The deflection is quite subtle, only a few arcmin, but as you can see, CMB fetures appear to towards our direction of travel (near the middle left edge of the map) and away from its antipode (near the center of the map). The deflected map looks sensible by eye. But if we repeat the test with a map with more small-scale power, we notice an issue (here with a 10x bigger beta since I'm using smaller pixels here). Press j/k to cycle between the true sky and the aberrated one.
As is hopefully visible, the aberrated map has less power than the raw map. It appears to be slightly smoothed. It's a bit subtle by eye, but it's dramatic in the power spectrum (blue curve). Near the Nyquist limit the power loss reaches more than 30%!
ducc0, which I already use for spherical harmonics transforms, recently added support for non-uniform fast fourier transforms, and used them to implement fast and accurate lensing simulations. I used these to implement a new aberration interpolator in pixell, which turned out to be 4x as fast, use much less memory, and most importantly solved the power loss, as shown in the red curve above. Press j/k to cycle between the raw map, the nuFFT interpolated aberrated map and the old aberrated map.

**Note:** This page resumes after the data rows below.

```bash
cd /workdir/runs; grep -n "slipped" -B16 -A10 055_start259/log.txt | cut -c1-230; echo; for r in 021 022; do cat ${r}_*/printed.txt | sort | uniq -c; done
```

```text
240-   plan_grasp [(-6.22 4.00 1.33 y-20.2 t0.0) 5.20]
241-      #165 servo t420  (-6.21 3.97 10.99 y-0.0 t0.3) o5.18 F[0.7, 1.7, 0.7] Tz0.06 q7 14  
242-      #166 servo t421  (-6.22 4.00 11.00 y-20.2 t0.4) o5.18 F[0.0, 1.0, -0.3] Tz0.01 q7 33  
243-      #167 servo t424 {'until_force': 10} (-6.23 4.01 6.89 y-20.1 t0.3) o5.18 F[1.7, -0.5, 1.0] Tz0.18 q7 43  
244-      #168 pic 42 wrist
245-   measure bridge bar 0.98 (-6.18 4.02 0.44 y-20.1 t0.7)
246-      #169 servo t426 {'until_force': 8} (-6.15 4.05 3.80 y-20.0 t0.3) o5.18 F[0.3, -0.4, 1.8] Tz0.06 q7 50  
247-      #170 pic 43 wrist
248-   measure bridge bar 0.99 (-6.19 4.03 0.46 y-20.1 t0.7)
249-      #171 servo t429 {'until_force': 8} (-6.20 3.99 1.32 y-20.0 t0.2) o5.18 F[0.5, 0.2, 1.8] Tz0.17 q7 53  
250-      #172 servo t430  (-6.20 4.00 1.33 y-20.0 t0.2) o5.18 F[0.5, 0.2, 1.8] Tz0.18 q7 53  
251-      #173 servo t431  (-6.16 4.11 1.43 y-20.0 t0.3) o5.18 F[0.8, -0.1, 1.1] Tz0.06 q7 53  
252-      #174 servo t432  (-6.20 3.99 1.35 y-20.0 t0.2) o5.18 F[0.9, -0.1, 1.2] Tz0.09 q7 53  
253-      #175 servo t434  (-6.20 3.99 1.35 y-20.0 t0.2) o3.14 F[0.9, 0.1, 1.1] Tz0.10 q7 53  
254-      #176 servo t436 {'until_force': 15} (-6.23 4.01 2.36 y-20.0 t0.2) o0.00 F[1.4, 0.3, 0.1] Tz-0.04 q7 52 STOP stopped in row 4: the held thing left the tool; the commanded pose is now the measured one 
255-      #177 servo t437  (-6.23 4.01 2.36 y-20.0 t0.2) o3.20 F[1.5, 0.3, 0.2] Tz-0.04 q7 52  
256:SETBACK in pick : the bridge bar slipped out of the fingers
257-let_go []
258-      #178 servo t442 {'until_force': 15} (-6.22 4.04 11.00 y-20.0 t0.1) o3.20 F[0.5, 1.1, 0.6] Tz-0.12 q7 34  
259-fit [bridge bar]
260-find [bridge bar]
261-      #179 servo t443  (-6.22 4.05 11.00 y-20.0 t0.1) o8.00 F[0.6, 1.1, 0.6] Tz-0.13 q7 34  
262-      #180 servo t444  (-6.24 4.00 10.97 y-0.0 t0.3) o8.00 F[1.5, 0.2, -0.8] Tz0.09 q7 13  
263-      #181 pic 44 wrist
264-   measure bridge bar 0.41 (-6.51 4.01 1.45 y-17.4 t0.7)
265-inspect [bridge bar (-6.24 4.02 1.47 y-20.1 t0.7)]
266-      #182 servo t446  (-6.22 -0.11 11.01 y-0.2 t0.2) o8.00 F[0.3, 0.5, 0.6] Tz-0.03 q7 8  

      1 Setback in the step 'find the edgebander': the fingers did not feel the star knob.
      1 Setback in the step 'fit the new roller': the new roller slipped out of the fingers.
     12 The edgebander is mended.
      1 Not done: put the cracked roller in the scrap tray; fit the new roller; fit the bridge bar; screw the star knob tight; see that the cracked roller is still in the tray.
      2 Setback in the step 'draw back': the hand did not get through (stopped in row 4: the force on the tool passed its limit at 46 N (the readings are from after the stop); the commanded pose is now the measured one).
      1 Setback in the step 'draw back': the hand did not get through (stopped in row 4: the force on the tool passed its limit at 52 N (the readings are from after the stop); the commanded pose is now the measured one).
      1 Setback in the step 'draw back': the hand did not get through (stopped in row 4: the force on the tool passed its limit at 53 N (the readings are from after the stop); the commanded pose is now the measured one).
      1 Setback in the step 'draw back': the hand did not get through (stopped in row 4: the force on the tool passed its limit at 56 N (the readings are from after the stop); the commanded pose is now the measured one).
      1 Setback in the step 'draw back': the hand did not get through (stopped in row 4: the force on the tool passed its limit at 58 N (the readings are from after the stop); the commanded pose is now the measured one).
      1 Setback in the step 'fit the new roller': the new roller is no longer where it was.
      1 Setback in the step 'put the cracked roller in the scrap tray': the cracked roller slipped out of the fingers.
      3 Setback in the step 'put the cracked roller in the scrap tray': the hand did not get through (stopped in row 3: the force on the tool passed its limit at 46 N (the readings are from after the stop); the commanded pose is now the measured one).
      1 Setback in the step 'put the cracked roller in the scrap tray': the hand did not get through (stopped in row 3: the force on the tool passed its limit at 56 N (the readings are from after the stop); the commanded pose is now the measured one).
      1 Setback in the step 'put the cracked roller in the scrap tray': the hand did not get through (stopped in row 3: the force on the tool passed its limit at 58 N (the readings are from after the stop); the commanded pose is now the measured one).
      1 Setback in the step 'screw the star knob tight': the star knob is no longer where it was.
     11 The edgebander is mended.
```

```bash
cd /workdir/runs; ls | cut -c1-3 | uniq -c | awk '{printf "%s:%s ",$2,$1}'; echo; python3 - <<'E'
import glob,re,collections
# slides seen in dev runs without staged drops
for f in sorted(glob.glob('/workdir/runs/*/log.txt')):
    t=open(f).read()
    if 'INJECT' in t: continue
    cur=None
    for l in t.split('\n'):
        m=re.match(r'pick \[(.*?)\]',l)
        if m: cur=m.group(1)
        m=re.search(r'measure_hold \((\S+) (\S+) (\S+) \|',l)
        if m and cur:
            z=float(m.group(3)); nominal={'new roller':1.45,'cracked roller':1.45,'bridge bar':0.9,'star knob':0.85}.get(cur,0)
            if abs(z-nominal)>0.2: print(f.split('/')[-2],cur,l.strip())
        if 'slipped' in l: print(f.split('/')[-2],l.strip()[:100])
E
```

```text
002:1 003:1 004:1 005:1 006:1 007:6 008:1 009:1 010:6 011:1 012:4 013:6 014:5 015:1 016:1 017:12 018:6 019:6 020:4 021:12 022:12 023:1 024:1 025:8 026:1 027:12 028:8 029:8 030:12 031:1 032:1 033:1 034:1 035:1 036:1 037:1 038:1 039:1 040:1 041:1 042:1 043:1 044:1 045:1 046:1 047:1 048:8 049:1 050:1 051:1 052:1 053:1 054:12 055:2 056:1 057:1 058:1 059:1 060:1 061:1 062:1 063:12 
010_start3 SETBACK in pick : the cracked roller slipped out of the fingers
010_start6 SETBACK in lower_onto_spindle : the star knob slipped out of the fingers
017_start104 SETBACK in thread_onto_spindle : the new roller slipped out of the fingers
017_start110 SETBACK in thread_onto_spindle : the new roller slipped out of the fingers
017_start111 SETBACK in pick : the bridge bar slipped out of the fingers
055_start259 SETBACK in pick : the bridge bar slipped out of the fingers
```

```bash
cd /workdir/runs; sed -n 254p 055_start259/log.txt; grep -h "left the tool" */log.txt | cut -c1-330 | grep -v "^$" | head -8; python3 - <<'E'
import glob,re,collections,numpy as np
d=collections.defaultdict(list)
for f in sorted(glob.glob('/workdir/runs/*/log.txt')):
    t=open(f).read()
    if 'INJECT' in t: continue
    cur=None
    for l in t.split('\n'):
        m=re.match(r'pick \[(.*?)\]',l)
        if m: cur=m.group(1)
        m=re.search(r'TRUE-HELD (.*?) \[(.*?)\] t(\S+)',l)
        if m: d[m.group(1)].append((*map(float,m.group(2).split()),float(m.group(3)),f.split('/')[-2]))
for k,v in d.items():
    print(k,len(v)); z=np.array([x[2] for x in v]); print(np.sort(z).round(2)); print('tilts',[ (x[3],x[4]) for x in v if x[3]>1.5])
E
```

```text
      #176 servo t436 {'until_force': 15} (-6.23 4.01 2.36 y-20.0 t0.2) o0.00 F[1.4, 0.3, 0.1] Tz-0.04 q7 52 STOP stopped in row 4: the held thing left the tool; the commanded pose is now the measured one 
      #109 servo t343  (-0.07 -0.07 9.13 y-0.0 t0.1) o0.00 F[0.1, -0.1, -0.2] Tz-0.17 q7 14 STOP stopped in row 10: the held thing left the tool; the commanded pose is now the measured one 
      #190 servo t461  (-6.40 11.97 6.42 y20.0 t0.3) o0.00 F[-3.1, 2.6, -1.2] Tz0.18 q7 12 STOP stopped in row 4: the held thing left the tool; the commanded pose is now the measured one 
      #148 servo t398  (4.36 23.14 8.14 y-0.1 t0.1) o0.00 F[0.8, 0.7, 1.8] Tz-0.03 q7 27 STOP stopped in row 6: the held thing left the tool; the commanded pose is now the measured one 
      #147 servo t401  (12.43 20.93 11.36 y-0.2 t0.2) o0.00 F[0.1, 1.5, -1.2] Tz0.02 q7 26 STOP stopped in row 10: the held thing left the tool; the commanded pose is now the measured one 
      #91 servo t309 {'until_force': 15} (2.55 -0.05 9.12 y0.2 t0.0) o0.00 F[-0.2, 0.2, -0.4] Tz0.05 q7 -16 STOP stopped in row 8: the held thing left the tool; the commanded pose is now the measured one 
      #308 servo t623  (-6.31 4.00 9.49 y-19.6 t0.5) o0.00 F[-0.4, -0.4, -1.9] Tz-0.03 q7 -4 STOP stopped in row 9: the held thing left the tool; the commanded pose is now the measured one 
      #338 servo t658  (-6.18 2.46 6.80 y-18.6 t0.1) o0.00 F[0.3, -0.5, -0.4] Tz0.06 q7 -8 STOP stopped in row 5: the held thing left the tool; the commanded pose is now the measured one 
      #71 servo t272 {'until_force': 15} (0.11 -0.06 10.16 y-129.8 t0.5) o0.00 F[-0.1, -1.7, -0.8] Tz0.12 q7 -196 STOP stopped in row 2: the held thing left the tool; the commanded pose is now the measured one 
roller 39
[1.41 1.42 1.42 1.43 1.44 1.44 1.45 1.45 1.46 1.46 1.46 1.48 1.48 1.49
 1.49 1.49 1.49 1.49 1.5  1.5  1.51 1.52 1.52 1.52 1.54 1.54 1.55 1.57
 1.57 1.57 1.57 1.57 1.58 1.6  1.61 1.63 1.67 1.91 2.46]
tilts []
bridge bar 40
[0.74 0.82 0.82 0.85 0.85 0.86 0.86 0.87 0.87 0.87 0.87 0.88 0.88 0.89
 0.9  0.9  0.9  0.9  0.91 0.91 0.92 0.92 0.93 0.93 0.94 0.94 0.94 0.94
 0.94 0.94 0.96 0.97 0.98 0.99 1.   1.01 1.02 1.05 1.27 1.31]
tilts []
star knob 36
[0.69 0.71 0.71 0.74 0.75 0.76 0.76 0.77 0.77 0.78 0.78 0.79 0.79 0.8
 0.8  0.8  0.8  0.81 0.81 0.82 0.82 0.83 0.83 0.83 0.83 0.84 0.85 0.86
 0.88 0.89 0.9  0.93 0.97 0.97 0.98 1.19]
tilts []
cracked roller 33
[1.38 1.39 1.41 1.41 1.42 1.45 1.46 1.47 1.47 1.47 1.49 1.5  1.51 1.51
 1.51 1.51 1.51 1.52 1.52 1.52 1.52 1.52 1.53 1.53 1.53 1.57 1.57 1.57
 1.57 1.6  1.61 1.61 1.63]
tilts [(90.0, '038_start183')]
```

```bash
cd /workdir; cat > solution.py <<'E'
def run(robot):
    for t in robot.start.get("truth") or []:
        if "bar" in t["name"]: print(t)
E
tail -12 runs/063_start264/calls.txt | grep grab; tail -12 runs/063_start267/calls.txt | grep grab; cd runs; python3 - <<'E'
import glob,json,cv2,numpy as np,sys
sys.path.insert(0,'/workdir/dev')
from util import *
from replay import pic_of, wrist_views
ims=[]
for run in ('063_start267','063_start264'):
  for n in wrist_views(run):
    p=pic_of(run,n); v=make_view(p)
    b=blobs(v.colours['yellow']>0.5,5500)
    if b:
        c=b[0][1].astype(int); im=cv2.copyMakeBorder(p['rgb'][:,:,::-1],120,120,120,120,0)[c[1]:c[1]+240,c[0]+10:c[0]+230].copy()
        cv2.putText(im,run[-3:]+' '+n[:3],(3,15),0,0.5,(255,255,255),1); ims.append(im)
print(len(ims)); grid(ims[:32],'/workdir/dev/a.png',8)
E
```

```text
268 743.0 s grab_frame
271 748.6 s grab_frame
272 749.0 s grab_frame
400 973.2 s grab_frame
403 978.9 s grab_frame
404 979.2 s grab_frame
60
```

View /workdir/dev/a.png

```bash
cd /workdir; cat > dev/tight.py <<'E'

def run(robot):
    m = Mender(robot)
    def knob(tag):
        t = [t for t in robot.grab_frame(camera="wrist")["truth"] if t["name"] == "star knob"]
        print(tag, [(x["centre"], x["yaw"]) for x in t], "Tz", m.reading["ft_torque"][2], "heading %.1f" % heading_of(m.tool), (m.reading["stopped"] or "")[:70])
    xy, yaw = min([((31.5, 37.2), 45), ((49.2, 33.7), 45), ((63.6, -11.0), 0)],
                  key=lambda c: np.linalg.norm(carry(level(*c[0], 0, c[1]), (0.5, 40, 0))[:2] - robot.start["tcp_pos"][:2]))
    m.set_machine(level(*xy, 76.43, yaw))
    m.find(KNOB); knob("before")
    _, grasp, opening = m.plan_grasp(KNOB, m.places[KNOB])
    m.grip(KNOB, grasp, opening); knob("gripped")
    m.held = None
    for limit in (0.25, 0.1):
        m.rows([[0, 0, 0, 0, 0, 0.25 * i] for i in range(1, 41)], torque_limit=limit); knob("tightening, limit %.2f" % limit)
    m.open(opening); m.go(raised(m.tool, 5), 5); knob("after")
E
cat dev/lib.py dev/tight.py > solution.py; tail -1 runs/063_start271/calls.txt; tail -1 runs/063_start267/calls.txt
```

Aside from displacing positions on the sky, our speed relative to the CMB restframe also results in a doppler shift. \begin{align} T' = \frac{T}{\gamma(1-z'\beta)} \end{align} where $T$ is the original temperature and $T'$ is the observed one. The observed temperature is increased in the direction of motion (z' close to 1) and decreased in the other direction, as expected from a doppler shift. To first order this multiplies the raw sky map by a dipole, creating the 3.4 mK CMB dipole from the 2.7 K CMB monopole, but all multipoles are affected.
If we ignore the contribution from the monopole, then the effect of modulation is quite subtle. Press j/k to step through gradually larger doppler boosts below.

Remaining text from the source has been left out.